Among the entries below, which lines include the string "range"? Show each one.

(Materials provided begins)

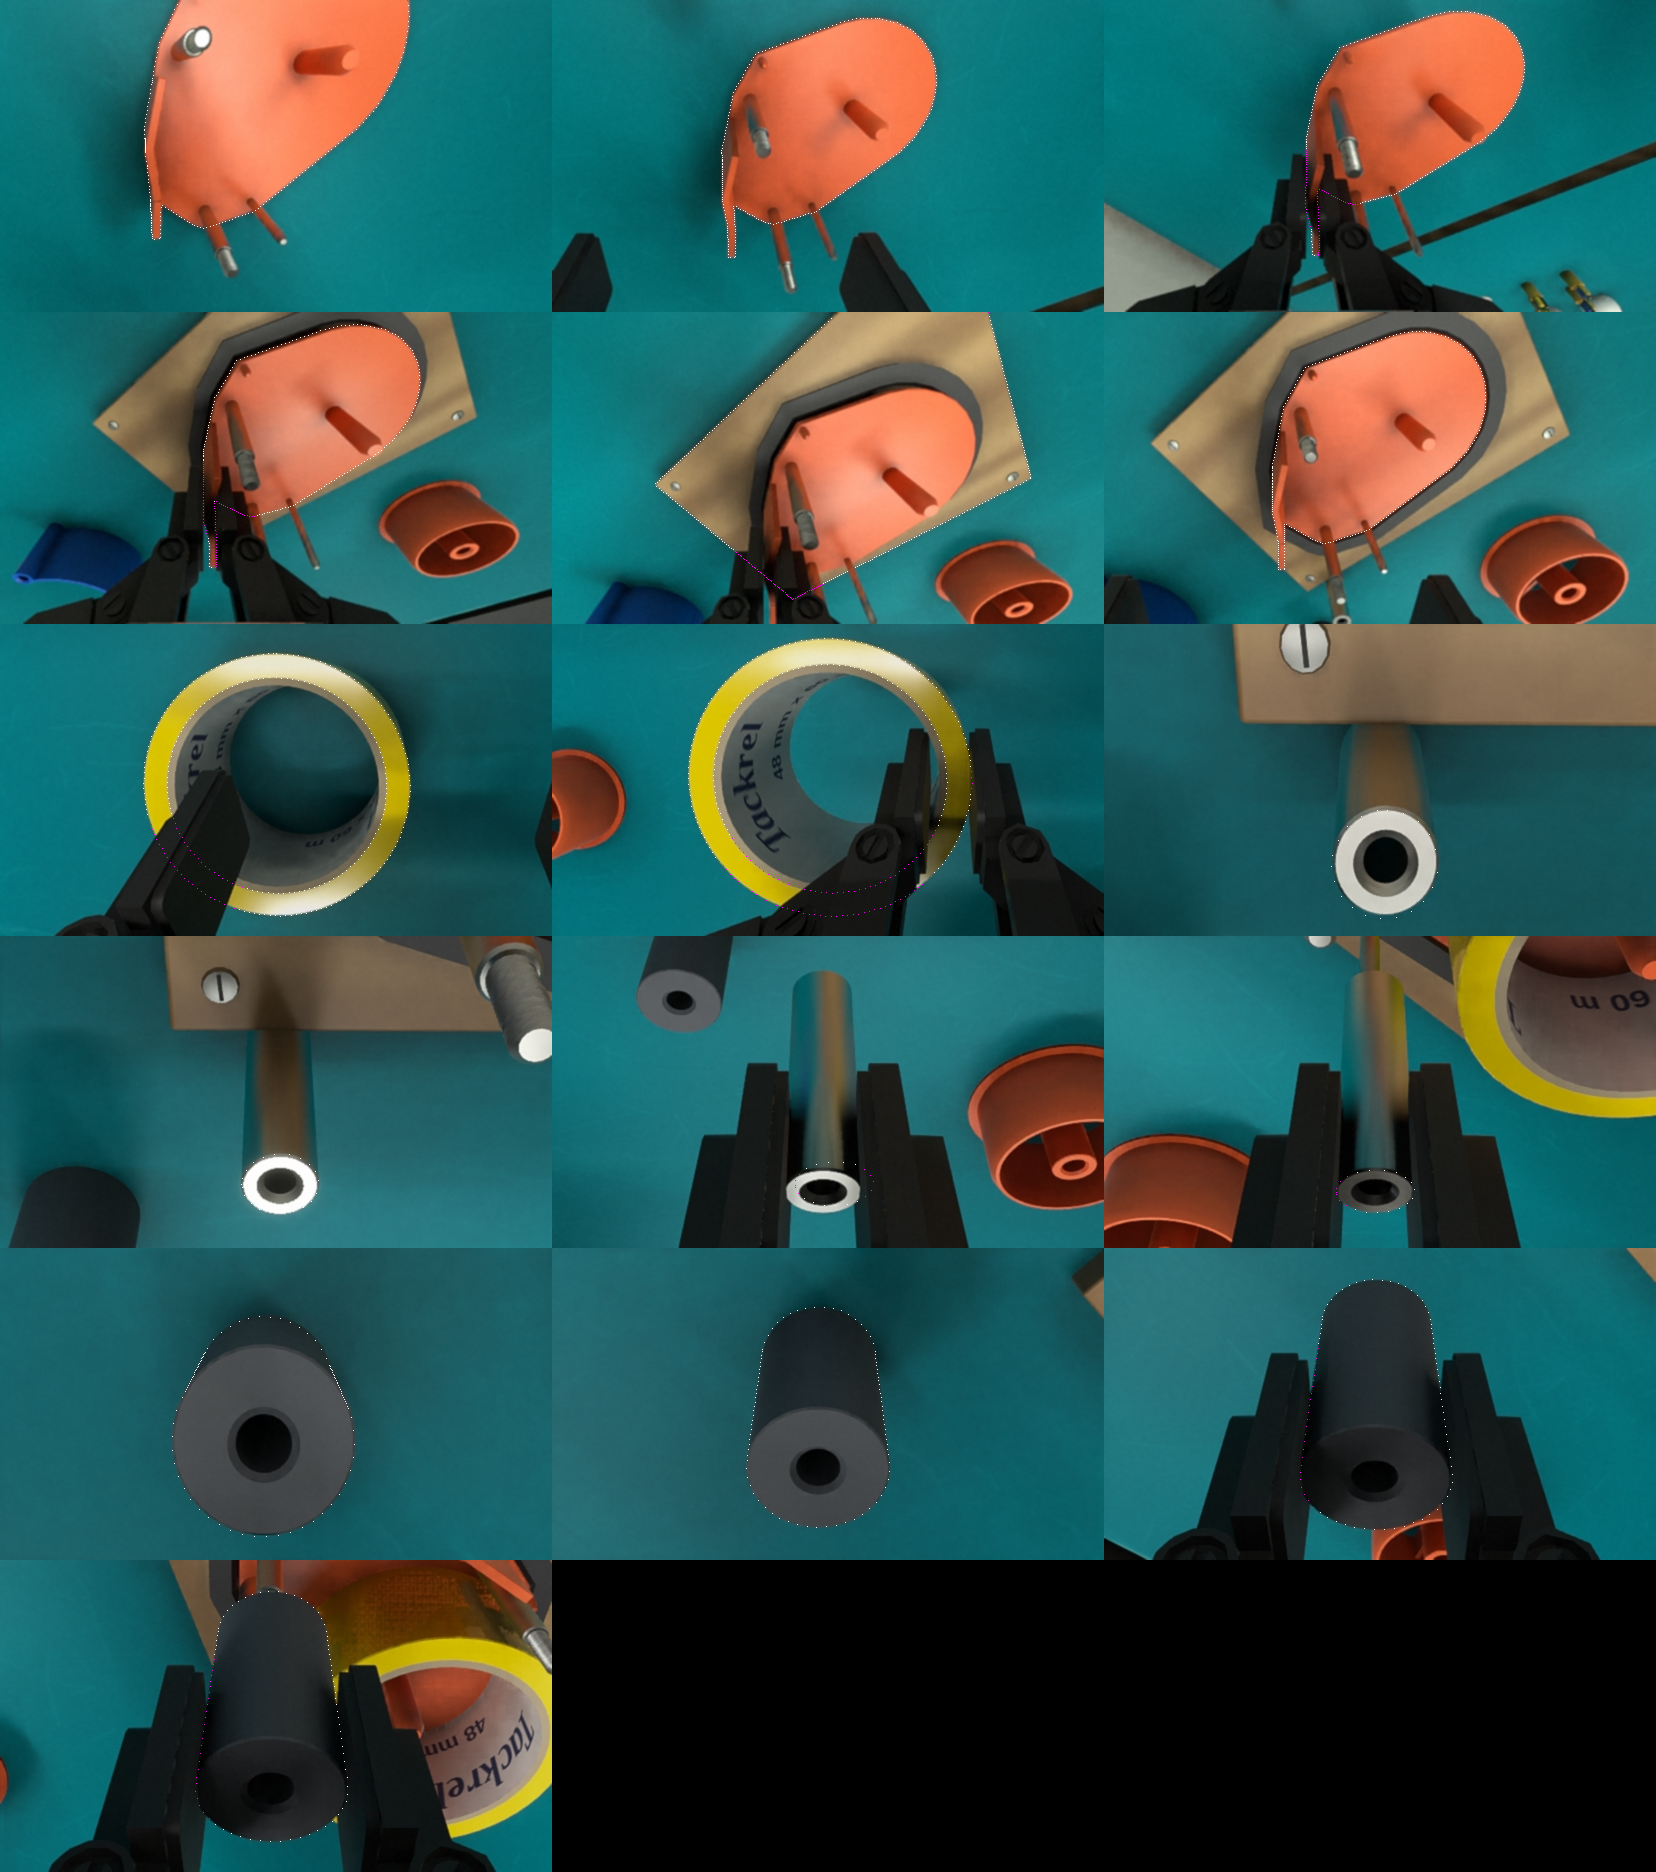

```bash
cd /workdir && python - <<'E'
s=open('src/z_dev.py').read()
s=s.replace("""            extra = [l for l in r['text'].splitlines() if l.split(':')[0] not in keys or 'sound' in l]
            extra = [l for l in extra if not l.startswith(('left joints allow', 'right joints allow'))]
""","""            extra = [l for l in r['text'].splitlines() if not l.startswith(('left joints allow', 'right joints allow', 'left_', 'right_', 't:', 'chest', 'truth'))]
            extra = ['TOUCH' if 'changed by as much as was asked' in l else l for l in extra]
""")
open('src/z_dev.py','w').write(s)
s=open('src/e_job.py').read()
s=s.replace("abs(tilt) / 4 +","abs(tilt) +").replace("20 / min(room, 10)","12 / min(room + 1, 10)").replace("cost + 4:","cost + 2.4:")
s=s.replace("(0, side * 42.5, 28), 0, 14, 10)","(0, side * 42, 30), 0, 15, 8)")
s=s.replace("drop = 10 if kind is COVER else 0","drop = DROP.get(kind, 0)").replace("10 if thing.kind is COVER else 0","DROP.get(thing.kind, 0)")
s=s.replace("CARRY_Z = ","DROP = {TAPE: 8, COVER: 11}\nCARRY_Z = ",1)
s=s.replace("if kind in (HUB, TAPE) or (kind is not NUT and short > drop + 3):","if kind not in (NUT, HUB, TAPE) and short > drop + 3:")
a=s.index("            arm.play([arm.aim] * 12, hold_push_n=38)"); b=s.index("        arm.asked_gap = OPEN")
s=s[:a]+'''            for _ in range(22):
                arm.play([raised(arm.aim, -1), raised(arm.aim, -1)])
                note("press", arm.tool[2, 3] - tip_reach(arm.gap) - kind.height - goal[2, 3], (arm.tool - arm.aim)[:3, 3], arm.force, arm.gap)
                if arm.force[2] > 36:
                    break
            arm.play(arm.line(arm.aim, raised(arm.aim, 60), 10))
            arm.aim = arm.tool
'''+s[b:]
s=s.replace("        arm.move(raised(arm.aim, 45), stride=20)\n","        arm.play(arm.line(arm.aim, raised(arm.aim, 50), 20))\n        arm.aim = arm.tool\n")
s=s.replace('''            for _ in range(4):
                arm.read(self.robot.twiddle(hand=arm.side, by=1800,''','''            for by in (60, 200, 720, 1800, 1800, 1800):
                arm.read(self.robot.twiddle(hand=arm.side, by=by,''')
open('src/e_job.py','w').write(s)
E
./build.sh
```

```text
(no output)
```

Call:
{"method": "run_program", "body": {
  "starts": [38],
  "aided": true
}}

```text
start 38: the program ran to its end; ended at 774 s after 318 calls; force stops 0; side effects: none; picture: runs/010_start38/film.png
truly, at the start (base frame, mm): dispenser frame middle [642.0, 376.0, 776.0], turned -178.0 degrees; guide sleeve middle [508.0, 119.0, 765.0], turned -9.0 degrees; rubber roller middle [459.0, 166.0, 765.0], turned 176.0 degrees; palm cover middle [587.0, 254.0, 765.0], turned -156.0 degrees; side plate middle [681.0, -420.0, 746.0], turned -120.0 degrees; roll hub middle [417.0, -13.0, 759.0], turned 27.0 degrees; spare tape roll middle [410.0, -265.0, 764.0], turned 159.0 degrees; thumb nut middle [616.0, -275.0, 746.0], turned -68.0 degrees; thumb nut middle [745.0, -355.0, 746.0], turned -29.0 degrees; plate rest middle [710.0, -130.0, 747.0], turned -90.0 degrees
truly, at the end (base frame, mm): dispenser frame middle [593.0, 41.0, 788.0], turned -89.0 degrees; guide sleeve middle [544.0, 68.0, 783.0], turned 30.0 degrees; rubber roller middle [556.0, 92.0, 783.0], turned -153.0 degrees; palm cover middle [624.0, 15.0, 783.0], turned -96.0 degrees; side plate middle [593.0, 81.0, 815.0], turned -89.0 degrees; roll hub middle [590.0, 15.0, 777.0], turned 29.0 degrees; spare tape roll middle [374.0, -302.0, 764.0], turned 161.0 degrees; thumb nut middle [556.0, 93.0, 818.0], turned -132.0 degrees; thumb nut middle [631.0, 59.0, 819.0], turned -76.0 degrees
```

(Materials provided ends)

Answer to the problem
s=s[:a]+'''            for _ in range(22):
s=s.replace('''            for _ in range(4):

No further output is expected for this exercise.